Brent crude futures dropped by 3.8 percent to $84.02 per barrel, while US West Texas Intermediate (WTI) crude declined by 4.1 percent to $81.40 per barrel following reports that Washington and Tehran have reached a framework for a peace agreement aimed at ending months of conflict and restoring maritime trade routes.

According to media reports, the formal signing ceremony is expected to take place in Switzerland on Friday. US President Donald Trump has also indicated progress toward an agreement, stating on social media that the free movement of oil through international waterways would continue under the proposed arrangement.

Strait of Hormuz at the Center of Global Energy Security

The anticipated agreement is expected to pave the way for the reopening of the Strait of Hormuz, one of the world’s most critical energy chokepoints through which nearly 20 percent of global oil and gas supplies transit.

The waterway was effectively closed following military hostilities that erupted on February 28 after US and Israeli air strikes on Iran. The disruption triggered a sharp rise in global oil prices and heightened concerns over energy security, shipping costs, and inflationary pressures worldwide.

Industry analysts believe that any progress toward restoring navigation through the Strait of Hormuz will be welcomed by global energy markets, shipping companies, and importing nations that have faced uncertainty over fuel supplies in recent months.

Maritime Blockade and Economic Impact

Iranian state media reported that one of the key provisions of the peace agreement includes the lifting of the US naval blockade on Iranian ports within 30 days. The blockade, imposed after the escalation of hostilities, significantly disrupted Iran’s trade and energy exports.

According to the US Central Command (CENTCOM), since the blockade intensified in April, nine vessels have been disabled while more than 135 ships were forced to alter their routes, highlighting the severe impact on regional maritime traffic.
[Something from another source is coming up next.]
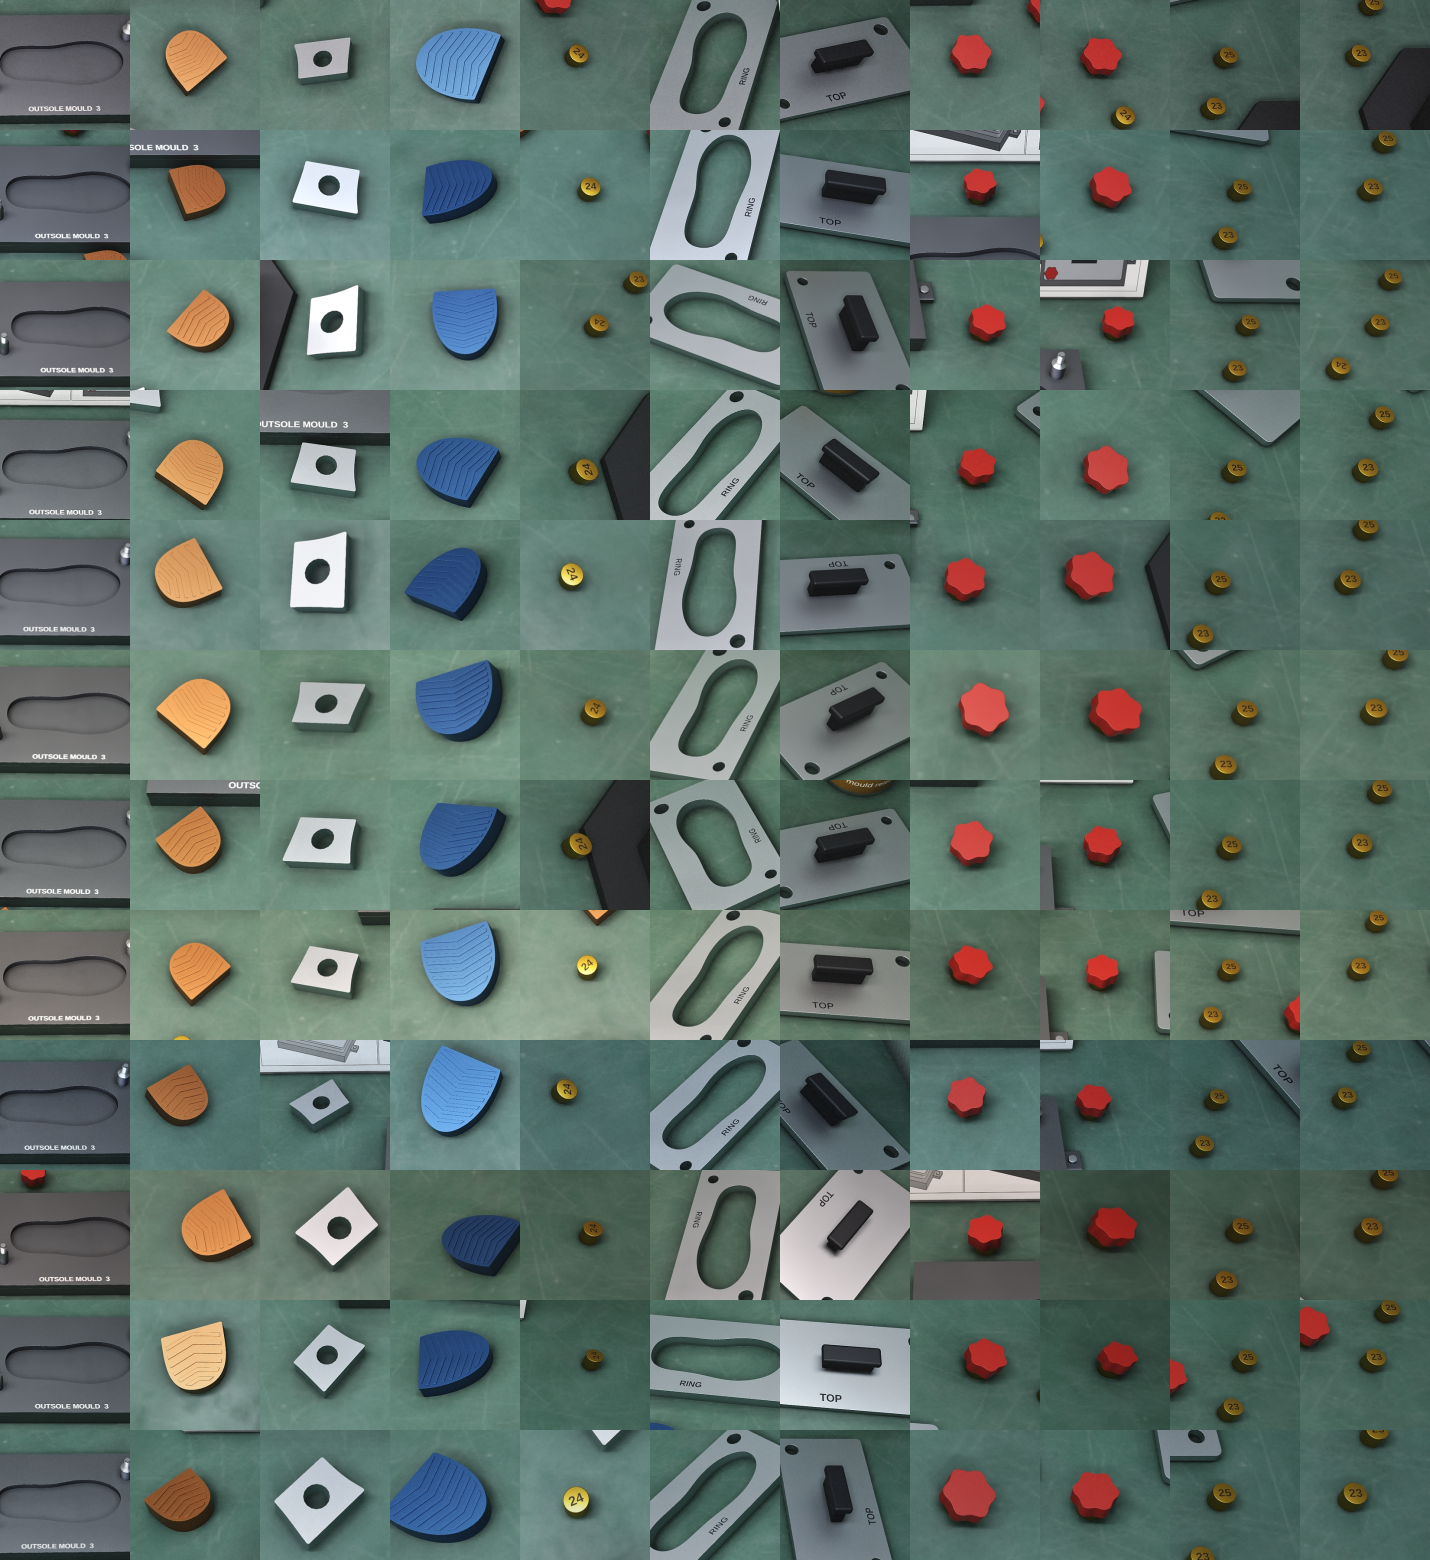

Economic observers note that the restrictions have imposed substantial costs on Iran’s economy, while simultaneously affecting global shipping routes and energy supply chains.

Long-Term Questions Remain

While markets have welcomed the prospect of de-escalation, experts caution that the true measure of success will depend on whether the agreement delivers lasting regional stability and addresses concerns surrounding Iran’s nuclear ambitions.

Before the conflict, oil, liquefied natural gas (LNG), fertilizers, helium, and other commodities moved freely through the Strait of Hormuz. Restoring those flows would help reverse the economic damage caused by the conflict, but longer-term questions regarding regional security and nuclear proliferation remain unresolved.

Energy market analysts suggest that sustained peace and the normalization of maritime trade could provide relief to global energy markets, support lower fuel prices, and reduce volatility that has characterized the sector throughout the conflict.

Positive Outlook for Energy Markets

For energy-importing countries such as Pakistan, a sustained decline in international oil prices could help ease pressure on fuel import bills, inflation, and electricity generation costs. The potential reopening of the Strait of Hormuz is therefore being closely monitored by governments, energy companies, and investors worldwide.

As negotiations move toward formal ratification, global markets are expected to remain focused on developments surrounding the implementation of the agreement and the restoration of normal energy trade flows across the Gulf region.